Lontar.id – Revisi 155 buku Pendidikan Agama Islam (PAI) segera uji publik, termasuk buku mata pelajaran Al-Quran Hadis, Fiqih, Akidah Akhlak, Sejarah Kebudayaan Islam, dan Bahasa Arab.
Hal itu disampaikan oleh Menteri Agama (Menag) RI, Fachrul Razi, seusai Rapat Kerja tentang Pendahuluan Penetapan BPIH 2020M/1441H di Jakarta, Kamis (28/11/2019).
Melalui rilis tertulis, Fachrul mengatakan, proses review dan revisi ratusan buku PAI tersebut telah melalui beberapa tahapan. Dia berharap, tanggal 20 Desember mendatang sudah bisa uji publik.

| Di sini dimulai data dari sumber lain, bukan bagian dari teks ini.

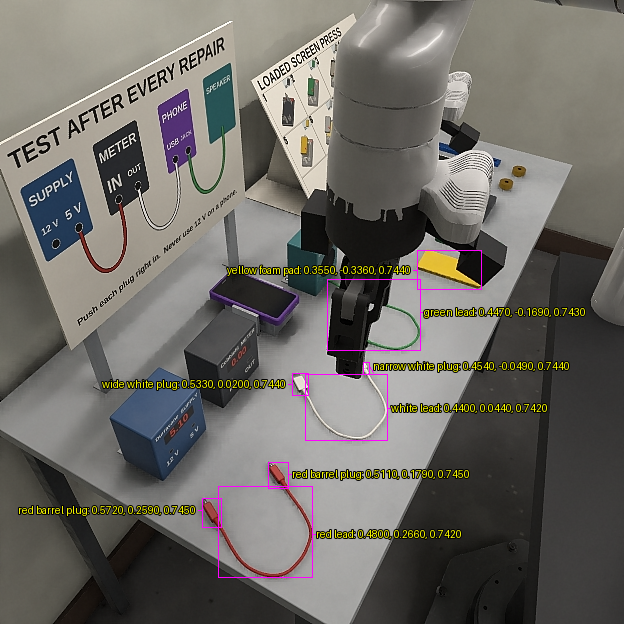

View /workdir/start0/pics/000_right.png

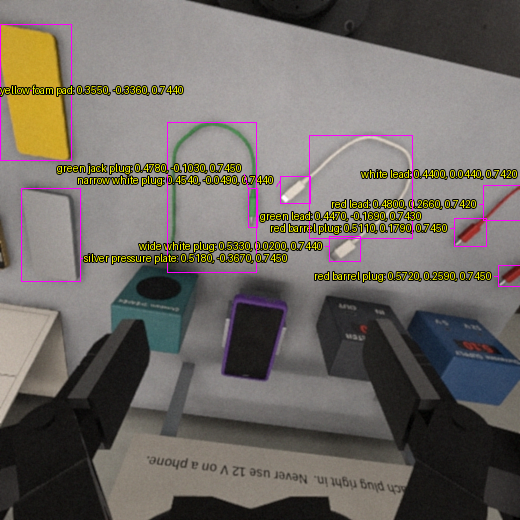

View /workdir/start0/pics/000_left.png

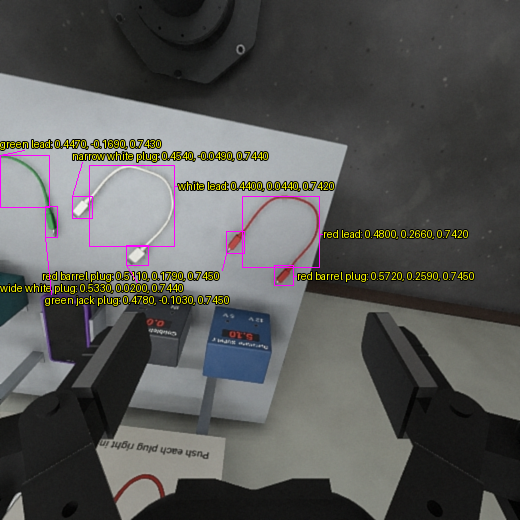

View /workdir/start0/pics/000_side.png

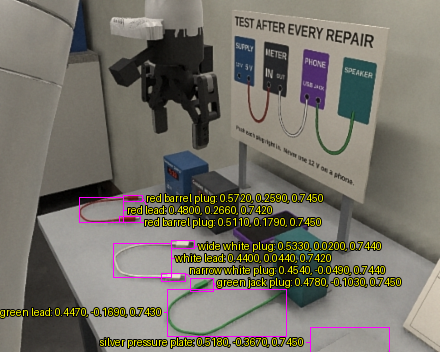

Proses revisi itu juga melibatkan seluruh elemen masyarakat.
“Nah ini kita harapkan tanggal 20 nanti sudah siap untuk uji publik, dan di bulan Juli nanti 2020 ini sudah siap dipakai. Baik di Madrasah Ibtidaiyah, Tsanawiyah, maupun Madrasah Aliyah,” ucapnya.
Fachrul menambahkan, rencana dan proses revisi tersebut bukan baru dilakukan, tetapi telah dilakukan sebelum dirinya menjabat sebagai Menteri Agama.
“Jadi saya garis bawahi, bukan berarti saya masuk kemudian diubah. Nggak begitu. Itu sudah berlangsung lama,” tegasnya.
Sementara, Sekretaris Jenderal Kemenag, M Nur Kholis Setiawan, menambahkan, revisi buku pelajaran menjadi suatu keharusan, agar dapat menyesuaikan dengan kebutuhan zaman. Dia mencontohkan Filipina.
“Misalnya, kami terinspirasi ketika Filiphina mewajibkan pelajaran Bahasa Arab sejak dia SD, SMP, SMU,” kata Sekjen.
Hasil pendidikan tersebut menghadirkan tenaga kerja-tenaga kerja yang andal berbahasa arab. “Jadi kalau kitab belanja ke Abu Dhabi melihat ada yang berbahasa Arab, itu orang Piliphina. Di sini saya kira perlu dilakukan revisi. Itu salah satu contoh saja,” ujarnya.
Dia juga menjelaskan, kelima mata pelajaran itu memerlukan perhatian dalam pendidikan madrasah. Salah satunya adalah tidak cukup dengan intelektualita, tetapi harus dibalut dengan moralitas.
Bicara Alquran Hadis, kata dia, pasti belajar tentang sumber kebenaran dalam konteks keislaman. Sedangkan belajar Fiqih berarti bicara tentang intelektualitas.
“Bagaimana Fiqih bisa men-drive peserta didik untuk diajak berpikir. Tapi tidak cukup intelektualita, tapi juga harus kita balut dengan moralitas. Karena hanya berpikir tapi tidak punya moralitas kan nggak bener,” paparnya
Sedangkan untuk akidah dan akhlak, menurut Nur Kholis, membutuhkan contoh. Apalagi penting bagi seseorang untuk menjadi pintar dan benar.
“Makanya kemudian ada akidah akhlaq. Nah ini semua kan memerlukan contoh. Contohnya dari mana? Tentunya dari Sejarah Kebudayaan Islam. Lalu mengapa harus bahasa arab? Karena semua kebanyakan ditulis dalam bahasa arab,” tutur Nur Kholis.